Almost all my engines use depth bootstrapping, however. So if at the d=1 iteration for the new position they do get d=20 hash hits on the root daughters, they would know afterwards they have a d=21 root result. (Assuming for simplicity that none of the root moves was extended or reduced.) Now if you think it ugly that it would repeat that same PV with ever increasing length 21 times, you could correct the iteration depth from 1 to 20 after you print the (one-move) PV, and the root would then continue with d=21 (and spit out a 21-ply PV instantly) and then with d=22 (which would not give any sufficient-depth hash hits, and would require a full search, possibly taking very long).

[Daniel Shawul]

Well you would know it is pv node if it is stored as EXACT in TT anyway so no need for node classification which i thought would be challenging.

Suppressing PV cutoffs only makes you search the PV move in each node, however. All side branches of the PV should still give you immediate hash cutoffs, except for the occasional overwritten entry, which would have to be re-searched and give hash hits in all its daughters. So to do get up to 21 ply should only take you 21*22/2*40 = 16K nodes, i.e. still instantly (but with PVs as long as the requested depth).

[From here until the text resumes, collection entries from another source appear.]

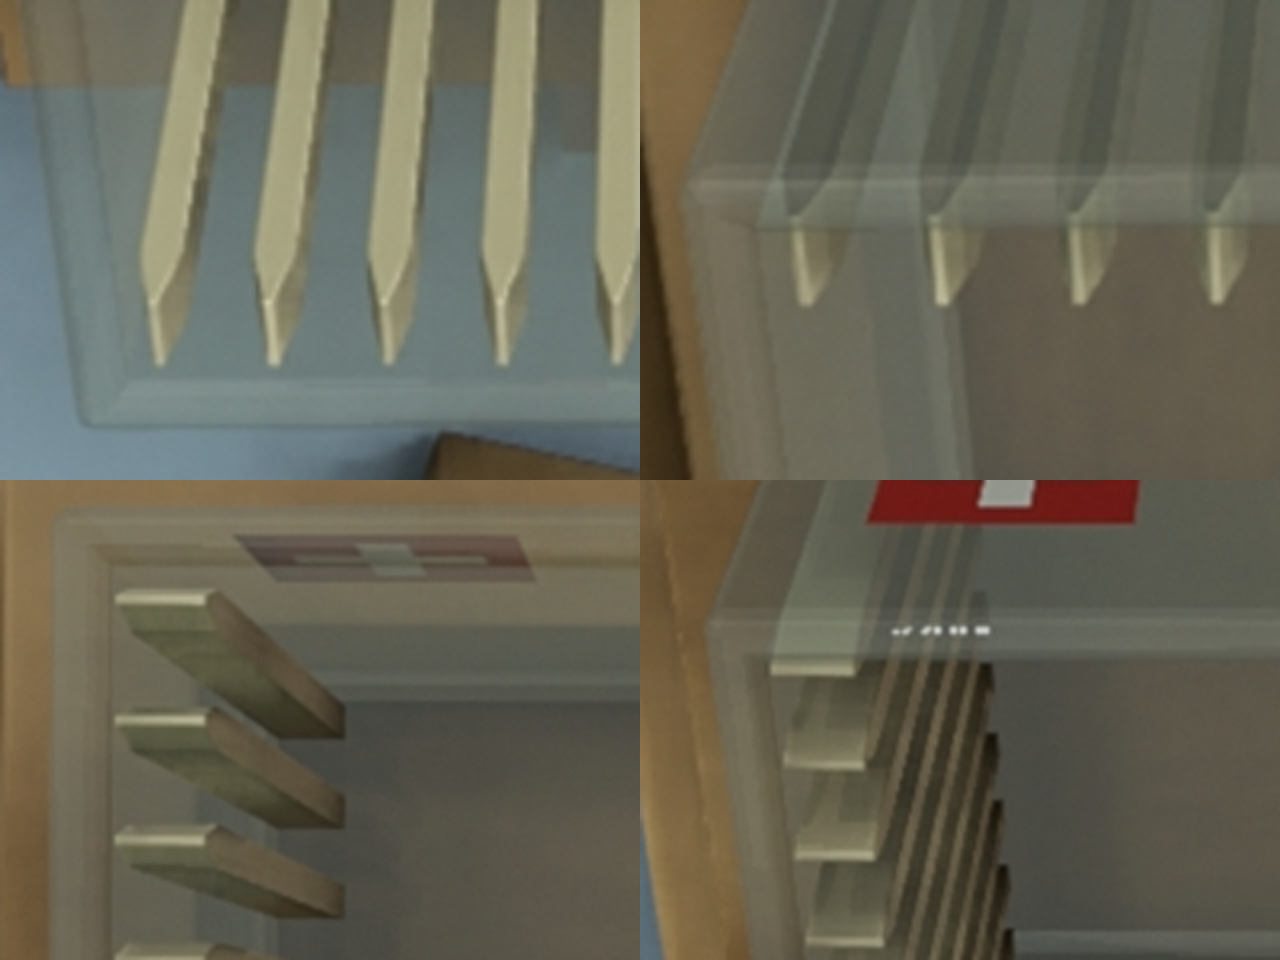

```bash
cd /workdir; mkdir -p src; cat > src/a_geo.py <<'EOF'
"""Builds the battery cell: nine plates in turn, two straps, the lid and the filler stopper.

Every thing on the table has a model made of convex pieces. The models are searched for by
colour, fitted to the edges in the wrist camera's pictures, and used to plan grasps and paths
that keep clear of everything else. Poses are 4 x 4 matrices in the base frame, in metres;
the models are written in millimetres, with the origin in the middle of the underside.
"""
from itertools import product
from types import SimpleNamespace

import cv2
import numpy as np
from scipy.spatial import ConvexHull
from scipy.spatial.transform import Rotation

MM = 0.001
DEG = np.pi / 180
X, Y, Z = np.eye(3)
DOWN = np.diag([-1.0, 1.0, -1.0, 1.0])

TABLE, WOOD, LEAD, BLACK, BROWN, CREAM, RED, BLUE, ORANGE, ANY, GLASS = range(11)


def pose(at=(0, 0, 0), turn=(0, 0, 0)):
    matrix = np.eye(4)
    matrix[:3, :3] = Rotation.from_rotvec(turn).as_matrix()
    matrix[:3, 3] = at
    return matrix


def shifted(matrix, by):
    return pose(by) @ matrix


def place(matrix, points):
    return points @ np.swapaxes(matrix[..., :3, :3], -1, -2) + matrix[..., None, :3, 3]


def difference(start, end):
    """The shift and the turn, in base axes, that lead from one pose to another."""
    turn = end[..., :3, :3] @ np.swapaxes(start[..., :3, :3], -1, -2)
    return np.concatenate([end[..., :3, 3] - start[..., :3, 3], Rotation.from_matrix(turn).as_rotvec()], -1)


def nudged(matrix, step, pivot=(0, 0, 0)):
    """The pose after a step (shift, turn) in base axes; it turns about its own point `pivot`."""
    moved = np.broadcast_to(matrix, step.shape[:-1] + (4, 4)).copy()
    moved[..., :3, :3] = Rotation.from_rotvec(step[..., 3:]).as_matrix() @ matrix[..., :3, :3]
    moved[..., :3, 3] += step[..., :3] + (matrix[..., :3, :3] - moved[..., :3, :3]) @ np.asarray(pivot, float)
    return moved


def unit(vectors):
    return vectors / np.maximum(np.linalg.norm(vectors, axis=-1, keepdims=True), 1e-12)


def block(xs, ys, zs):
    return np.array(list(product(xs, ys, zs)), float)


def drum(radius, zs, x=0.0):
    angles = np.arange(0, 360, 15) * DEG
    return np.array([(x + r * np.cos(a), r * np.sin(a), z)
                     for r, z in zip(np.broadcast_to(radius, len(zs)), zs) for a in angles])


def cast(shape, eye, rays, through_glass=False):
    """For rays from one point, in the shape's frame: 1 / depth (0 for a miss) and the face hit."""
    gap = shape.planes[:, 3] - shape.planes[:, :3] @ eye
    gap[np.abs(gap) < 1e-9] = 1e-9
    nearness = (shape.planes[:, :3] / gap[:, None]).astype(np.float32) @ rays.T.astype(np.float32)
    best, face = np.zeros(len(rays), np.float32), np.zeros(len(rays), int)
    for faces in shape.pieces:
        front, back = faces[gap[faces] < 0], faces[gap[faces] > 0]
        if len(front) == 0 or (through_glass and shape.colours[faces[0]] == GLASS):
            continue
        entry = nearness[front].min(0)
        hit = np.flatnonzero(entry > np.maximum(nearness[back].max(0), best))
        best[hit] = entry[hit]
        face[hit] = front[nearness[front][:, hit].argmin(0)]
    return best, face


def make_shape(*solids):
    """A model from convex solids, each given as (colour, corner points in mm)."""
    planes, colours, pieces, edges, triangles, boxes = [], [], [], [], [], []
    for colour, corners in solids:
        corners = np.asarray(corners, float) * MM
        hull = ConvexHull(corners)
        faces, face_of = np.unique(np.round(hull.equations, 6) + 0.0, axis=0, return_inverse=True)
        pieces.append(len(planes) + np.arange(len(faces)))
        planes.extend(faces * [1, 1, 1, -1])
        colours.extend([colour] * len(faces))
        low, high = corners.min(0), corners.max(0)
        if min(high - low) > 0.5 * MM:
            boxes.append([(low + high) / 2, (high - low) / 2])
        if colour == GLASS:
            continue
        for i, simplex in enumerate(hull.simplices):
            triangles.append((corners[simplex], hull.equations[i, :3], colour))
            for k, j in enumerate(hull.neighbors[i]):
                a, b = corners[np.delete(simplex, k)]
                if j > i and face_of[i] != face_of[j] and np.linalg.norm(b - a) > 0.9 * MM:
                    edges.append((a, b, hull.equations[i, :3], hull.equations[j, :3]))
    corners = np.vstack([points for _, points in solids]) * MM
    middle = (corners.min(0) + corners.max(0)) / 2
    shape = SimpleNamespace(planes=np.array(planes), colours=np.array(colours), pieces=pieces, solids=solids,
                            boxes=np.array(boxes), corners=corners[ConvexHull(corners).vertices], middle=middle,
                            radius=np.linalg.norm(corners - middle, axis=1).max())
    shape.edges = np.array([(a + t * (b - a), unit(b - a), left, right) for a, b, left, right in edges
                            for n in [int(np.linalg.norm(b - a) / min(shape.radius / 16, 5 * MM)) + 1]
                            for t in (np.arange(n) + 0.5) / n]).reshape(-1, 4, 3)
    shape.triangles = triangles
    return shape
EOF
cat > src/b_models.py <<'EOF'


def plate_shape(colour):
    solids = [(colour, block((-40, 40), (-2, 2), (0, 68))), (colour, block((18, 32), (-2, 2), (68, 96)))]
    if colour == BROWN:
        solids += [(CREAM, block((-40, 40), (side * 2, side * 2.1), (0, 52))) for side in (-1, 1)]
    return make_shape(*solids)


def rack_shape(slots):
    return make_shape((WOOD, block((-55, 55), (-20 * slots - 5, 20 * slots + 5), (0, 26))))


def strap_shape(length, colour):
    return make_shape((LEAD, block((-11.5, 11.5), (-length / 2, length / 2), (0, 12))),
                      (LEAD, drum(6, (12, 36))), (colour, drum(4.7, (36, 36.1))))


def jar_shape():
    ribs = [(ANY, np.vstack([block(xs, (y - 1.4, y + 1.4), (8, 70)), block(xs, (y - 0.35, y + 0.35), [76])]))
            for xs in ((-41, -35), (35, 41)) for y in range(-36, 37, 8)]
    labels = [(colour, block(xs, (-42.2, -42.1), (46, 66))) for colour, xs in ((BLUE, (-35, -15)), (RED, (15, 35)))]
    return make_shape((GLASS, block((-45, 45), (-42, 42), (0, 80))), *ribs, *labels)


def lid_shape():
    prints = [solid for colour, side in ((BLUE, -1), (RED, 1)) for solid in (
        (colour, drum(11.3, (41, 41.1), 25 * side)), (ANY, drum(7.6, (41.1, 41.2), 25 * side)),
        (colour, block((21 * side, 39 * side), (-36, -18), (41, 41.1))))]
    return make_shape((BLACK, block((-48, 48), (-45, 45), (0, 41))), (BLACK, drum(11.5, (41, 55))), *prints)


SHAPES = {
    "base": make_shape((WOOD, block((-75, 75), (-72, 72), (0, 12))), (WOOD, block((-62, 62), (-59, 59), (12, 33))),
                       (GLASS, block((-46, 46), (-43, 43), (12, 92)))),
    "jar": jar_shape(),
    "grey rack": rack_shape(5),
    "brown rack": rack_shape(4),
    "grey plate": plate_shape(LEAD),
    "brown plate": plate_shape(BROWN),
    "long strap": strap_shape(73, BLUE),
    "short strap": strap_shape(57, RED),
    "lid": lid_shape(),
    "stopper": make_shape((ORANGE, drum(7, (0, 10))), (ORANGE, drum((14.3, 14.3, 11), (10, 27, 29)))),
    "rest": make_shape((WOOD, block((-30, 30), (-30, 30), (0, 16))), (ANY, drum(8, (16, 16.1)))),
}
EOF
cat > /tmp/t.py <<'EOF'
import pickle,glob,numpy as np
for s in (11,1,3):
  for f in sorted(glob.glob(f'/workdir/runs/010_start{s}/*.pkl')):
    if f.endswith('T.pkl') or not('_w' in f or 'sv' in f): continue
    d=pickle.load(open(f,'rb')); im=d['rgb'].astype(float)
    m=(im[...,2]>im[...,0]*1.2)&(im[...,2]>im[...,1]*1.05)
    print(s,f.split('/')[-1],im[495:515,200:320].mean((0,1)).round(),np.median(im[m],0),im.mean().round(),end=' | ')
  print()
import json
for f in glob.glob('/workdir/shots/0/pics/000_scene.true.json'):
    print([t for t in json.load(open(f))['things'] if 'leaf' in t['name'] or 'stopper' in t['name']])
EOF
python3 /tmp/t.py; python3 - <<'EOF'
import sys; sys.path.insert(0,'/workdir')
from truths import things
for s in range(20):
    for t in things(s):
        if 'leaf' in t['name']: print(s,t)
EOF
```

A depth 22 line when used for depth=3 search is useless because you are going to call eval(). It will only become usefull at higher depths, so you might as well fool the search by starting it from there which it will, if you used TT cutoffs. To make matters worse if you use always-replace scheme, your PV and other important lines will be replaced by less inferior moves at shallower depth. The problem with analysis when not doing PV cutoffs recently recieved a lot of attention (360 posts) recently
http://open-chess.org/viewtopic.php?f=5&t=1042

The problem I mentioned concerning using TT cutoff scheme and repeat draws is probably something peculiar to scorpio. If a depth=22 move is searched and stored with a score 6.00, but will be a repeation draw after opponent plays move, then starting it at that high a depth will slow down switching to other alternatives. First it will fail low, and then finding the alternative move at depth=22 takes a long time. This doesn't happen if you started from depth=1. The problem was so serieous I had to force it to start from reduced depth of d-1. But I am not sure other engines have this problem.

[hgm]

Well you would know it is pv node if it is stored as EXACT in TT anyway so no need for node classification which i thought would be challenging.

That is not entirely true. It only means it was a PV node at the point where it was stored. That does not imply it will be a PV node now, as the current window might be different. You really have to test if the EXACT score lies between alpha and beta. (And if it does, it could only cause a cutoff if the TT entry was EXACT, so you won't have to test that separately.)

A depth 22 line when used for depth=3 search is useless because you are going to call eval().

Well, maybe you should not do that, then? If you are going to take the stand-pat you might as well take the hash cut. The PV won't continue beyond it either way.

It will only become usefull at higher depths, so you might as well fool the search by starting it from there which it will, if you used TT cutoffs. To make matters worse if you use always-replace scheme, your PV and other important lines will be replaced by less inferior moves at shallower depth.

That would also be a mistake (and good you point it out, because I made it too). Low-depth overwrite high-depth for the same position is only justified by the idea that you would not have re-searched if the bounds were no good. But if you did not reserach because it was PV, while the bounds were good, you should NOT replace the entry which in all aspects is superior.

But I see your point for starting at the high depth. It seems annoying, though, that you might have to wait a very long time for the first PV to appear, after moving to the next position, while the GUI has already rerased the previous PV. (And it will, if the previous position was analyzed for a long time, and it will then try to beat that.)